After the last moment of the show, what would you say is the emotion most people are most likely to feel?

Cuse: I hope sadness. If you go to a movie and it's a great experience, the experience at the end of it is always like this sadness that it's over, that your time with these characters is finished.

Lindelof: There's two things that are going to happen when the show ends. The first feeling is going to be based on what you just watched, the actual content. And the other is the feeling that you have as a result of knowing that the show is actually over. And some people are going to confuse the two.

And I think one of the really brilliant things about "The Sopranos" [finale] as a storyteller is the artistry of it, which Carlton and I have talked about ad nauseum. Basically David Chase said: I'm going to take away from you the first feeling, which is that feeling of "The show's over. How do I feel about that?" -- and he replaced it with "What just happened? Did my cable go out? I'm a little surprised by this." So the idea that the show ended so abruptly, as opposed to, we moved out of the diner and he played the emotion of, ah, this is the final shot of "The Sopranos" -- this is what it is.

We did the exact opposite. We leaned into the emotion. And you know, we tried to take those two feelings and make them the same, which is that what you're watching on the screen is exactly the same as "The show is ending."
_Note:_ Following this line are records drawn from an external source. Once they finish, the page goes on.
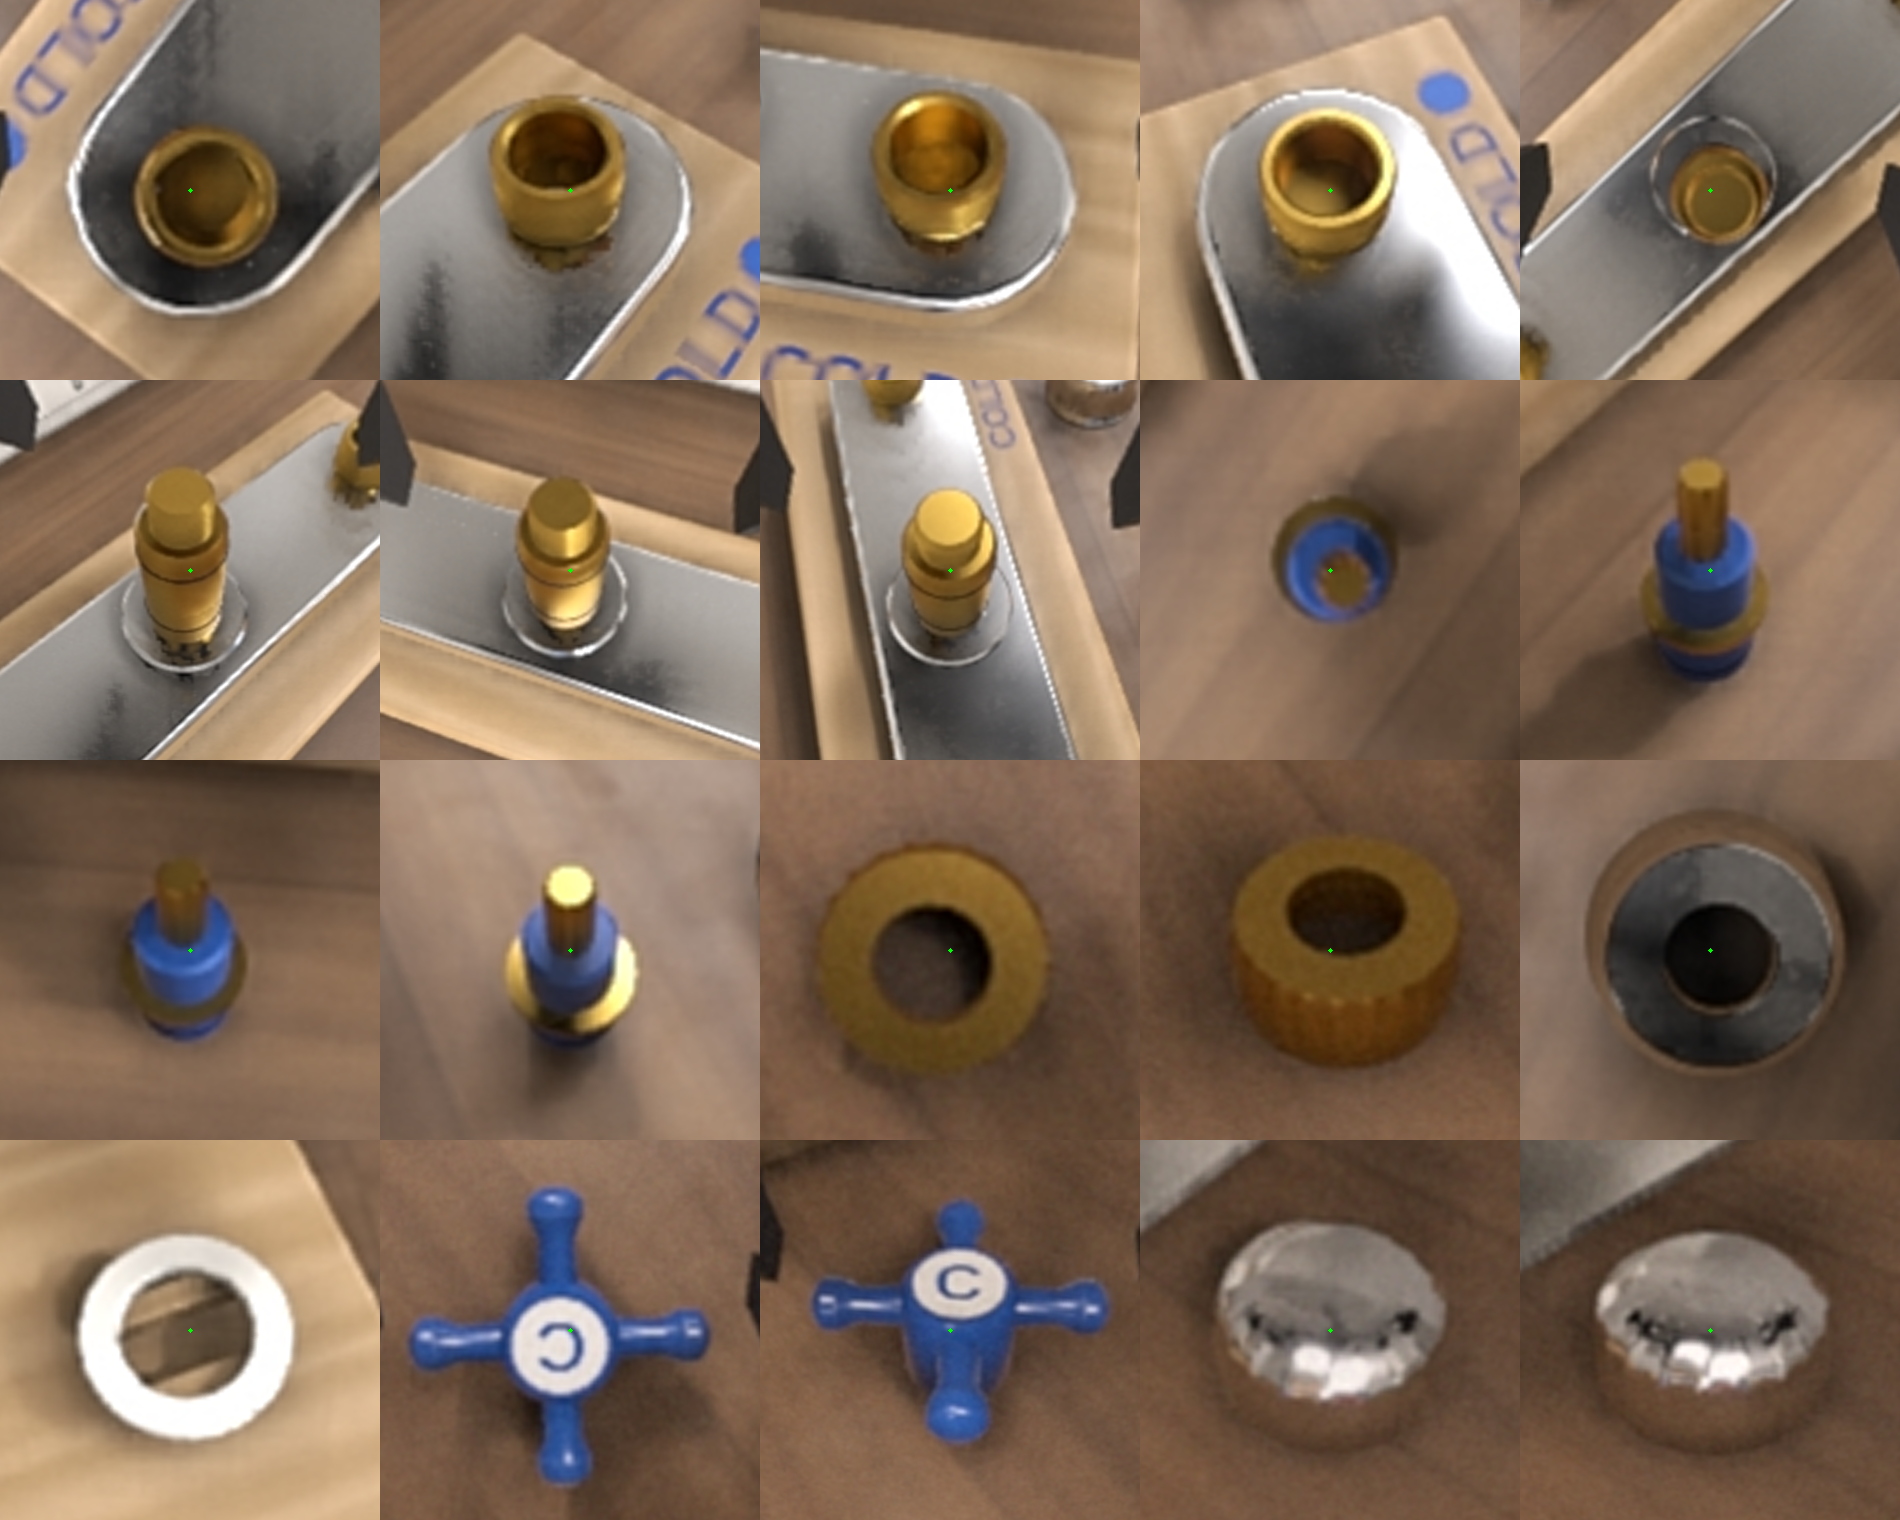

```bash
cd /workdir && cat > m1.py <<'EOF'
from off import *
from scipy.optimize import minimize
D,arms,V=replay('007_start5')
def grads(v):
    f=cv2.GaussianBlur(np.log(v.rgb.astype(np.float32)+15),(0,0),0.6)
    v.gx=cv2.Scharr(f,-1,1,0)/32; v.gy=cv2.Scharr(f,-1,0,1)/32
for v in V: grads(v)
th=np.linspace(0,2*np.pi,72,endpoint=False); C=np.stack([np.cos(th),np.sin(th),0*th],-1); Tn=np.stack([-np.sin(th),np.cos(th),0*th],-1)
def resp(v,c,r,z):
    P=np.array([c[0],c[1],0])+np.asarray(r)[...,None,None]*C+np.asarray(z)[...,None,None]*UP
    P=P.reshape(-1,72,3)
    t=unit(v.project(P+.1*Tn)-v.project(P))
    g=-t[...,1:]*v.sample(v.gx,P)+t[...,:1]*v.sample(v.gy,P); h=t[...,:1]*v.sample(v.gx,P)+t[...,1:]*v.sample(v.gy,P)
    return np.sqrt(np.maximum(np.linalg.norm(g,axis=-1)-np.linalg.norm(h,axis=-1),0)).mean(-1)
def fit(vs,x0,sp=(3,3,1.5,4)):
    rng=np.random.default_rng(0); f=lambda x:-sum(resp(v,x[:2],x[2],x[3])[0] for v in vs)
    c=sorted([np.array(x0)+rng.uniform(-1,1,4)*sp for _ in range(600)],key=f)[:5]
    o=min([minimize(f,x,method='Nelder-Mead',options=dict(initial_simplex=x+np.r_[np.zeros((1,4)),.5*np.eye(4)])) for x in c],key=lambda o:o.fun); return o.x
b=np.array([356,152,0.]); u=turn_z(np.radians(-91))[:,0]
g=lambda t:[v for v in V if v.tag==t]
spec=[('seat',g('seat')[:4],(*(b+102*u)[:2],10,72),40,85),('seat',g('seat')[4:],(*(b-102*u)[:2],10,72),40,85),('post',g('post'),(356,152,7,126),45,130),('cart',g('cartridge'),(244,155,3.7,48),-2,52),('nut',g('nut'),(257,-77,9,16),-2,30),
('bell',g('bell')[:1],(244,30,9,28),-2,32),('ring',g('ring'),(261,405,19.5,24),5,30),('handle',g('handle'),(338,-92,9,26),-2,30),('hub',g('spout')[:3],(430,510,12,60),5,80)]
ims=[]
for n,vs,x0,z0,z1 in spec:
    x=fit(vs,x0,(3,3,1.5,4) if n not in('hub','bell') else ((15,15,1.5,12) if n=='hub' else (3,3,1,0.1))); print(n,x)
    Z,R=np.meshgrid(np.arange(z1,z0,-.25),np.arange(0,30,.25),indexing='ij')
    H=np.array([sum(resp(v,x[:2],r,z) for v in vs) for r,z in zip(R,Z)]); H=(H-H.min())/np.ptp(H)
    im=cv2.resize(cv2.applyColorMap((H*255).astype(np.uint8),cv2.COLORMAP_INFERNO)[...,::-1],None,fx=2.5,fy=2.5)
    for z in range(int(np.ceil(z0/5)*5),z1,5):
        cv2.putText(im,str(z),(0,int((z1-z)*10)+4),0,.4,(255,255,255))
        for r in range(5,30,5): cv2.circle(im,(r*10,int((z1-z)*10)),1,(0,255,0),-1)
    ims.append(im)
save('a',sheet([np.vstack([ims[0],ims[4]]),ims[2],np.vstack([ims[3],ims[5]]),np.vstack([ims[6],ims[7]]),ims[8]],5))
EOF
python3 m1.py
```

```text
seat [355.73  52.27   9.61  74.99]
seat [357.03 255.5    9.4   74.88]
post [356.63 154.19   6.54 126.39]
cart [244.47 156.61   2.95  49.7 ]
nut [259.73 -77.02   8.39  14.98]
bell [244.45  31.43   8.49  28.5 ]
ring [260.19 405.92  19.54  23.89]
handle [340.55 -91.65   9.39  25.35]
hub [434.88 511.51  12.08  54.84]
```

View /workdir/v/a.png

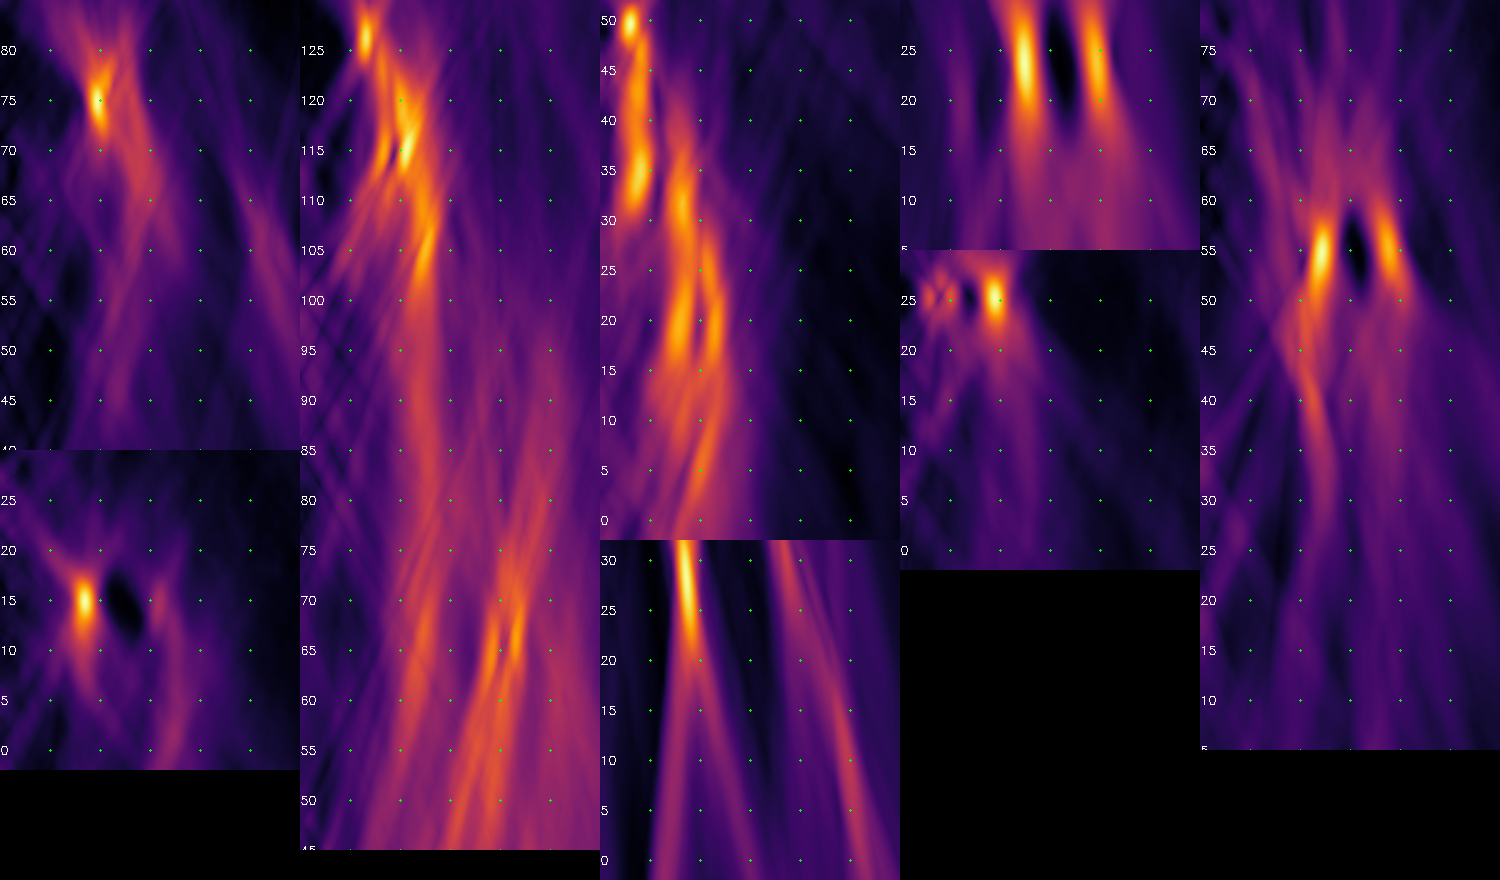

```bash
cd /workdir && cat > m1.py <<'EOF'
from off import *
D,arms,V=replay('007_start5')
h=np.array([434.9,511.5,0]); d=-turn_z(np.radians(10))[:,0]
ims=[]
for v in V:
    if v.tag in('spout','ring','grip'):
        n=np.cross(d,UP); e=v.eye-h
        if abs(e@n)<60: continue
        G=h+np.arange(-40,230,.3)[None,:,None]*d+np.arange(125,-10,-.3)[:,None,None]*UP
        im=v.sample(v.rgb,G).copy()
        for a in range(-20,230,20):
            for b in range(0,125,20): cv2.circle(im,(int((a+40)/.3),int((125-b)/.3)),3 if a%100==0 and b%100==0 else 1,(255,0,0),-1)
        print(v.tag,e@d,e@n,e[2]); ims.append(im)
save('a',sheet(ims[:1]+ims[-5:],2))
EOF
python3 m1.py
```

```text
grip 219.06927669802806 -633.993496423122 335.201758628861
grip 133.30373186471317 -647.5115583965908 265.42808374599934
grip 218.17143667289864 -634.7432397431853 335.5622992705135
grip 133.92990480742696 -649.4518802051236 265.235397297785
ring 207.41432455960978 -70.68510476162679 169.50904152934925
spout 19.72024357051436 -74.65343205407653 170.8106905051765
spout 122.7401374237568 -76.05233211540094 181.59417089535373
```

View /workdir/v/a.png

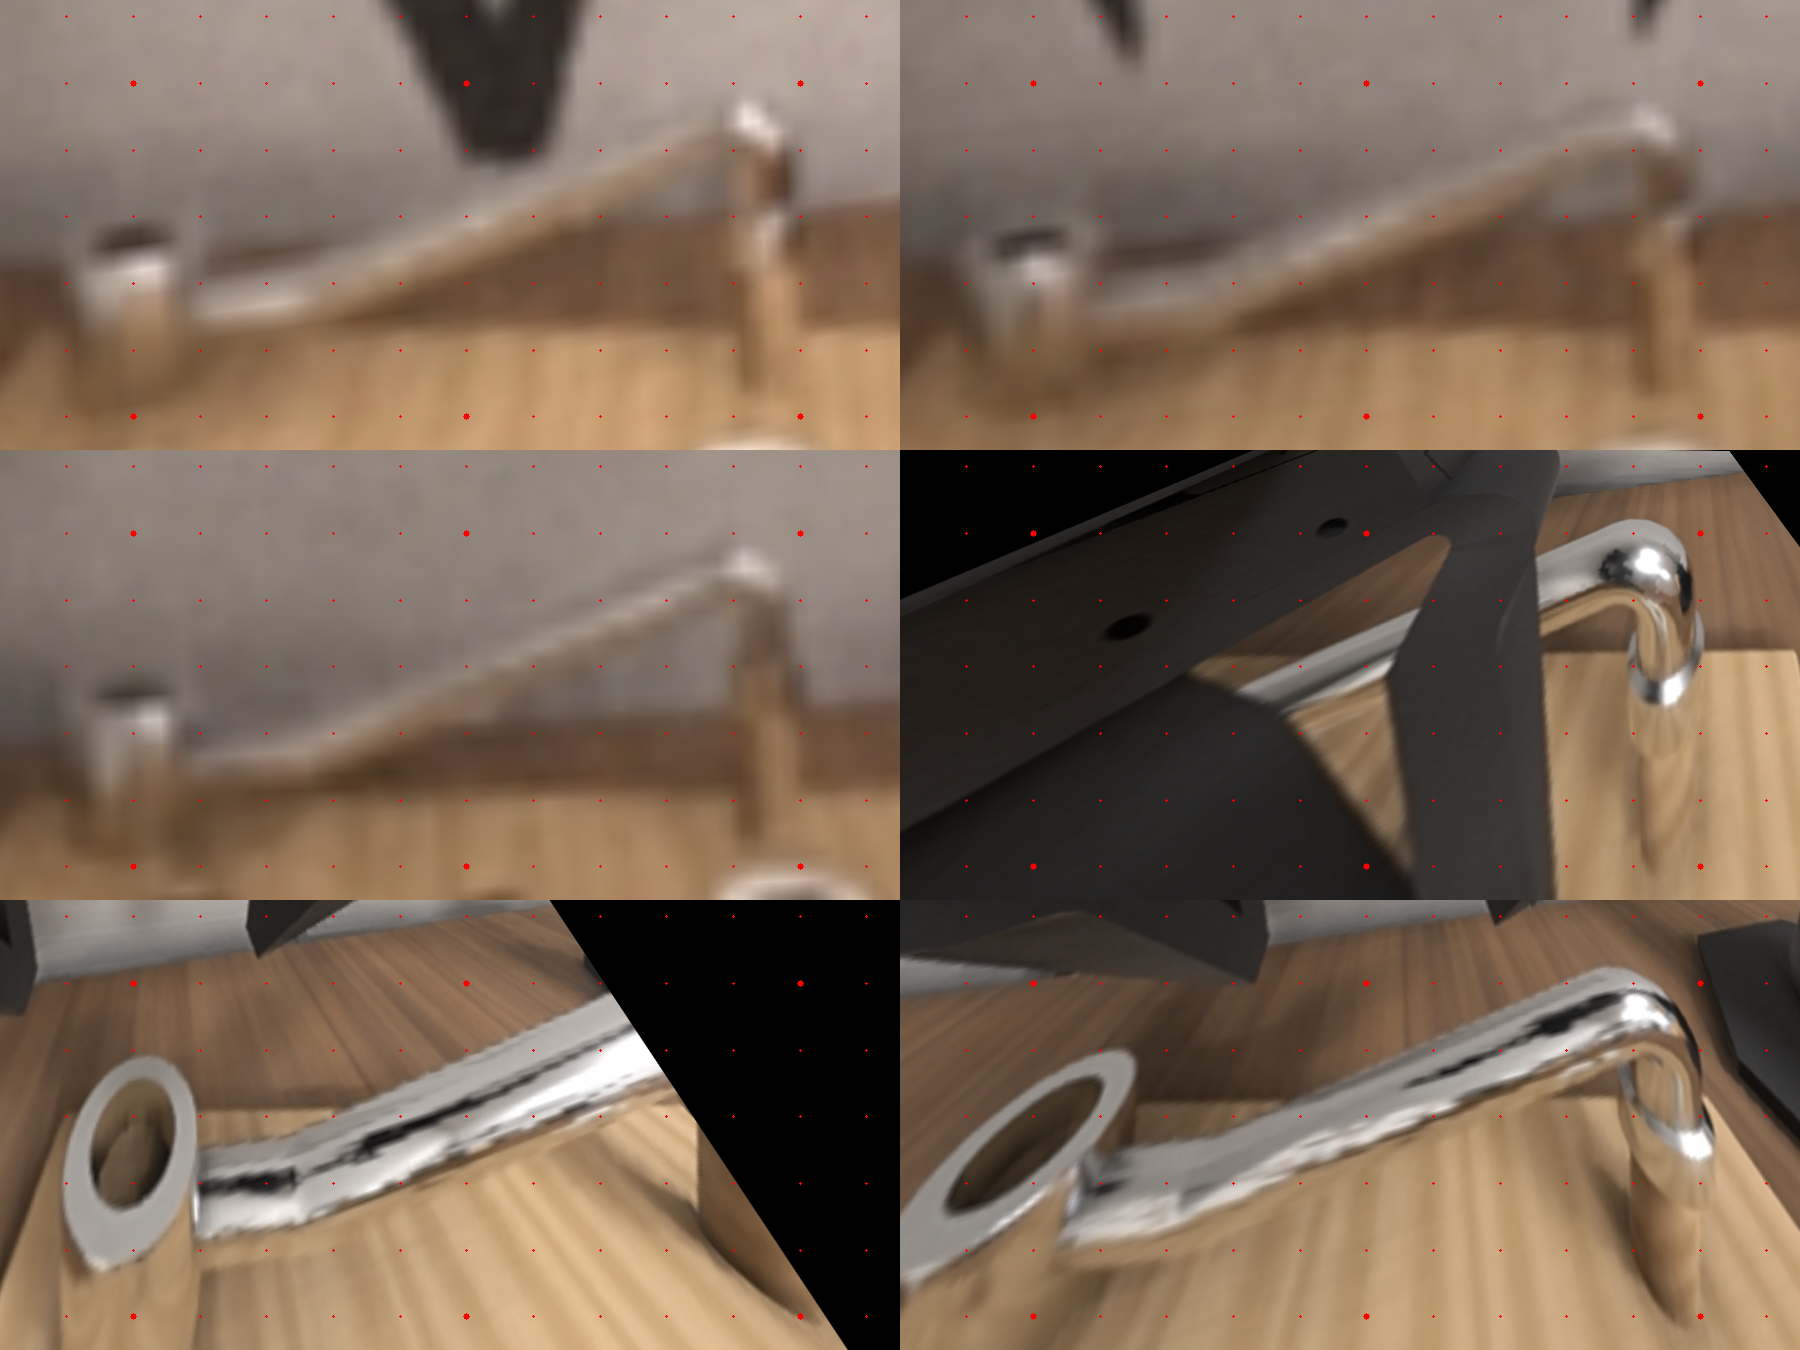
After the series ends, you're going into radio silence and not speaking publicly about the finale. Do you know what the statute of limitations on that silence will be?

Cuse: No

Lindelof: The interpretive element of "Lost," the fact that you immediately need as soon as the episode is over to seek out a community of people to express your own thoughts about it, understand what they thought about it and form an opinion, that's the bread and butter of the show. The more we talk about what our intention was, the more we take it away from the audience. And we have no interest in doing that, ever.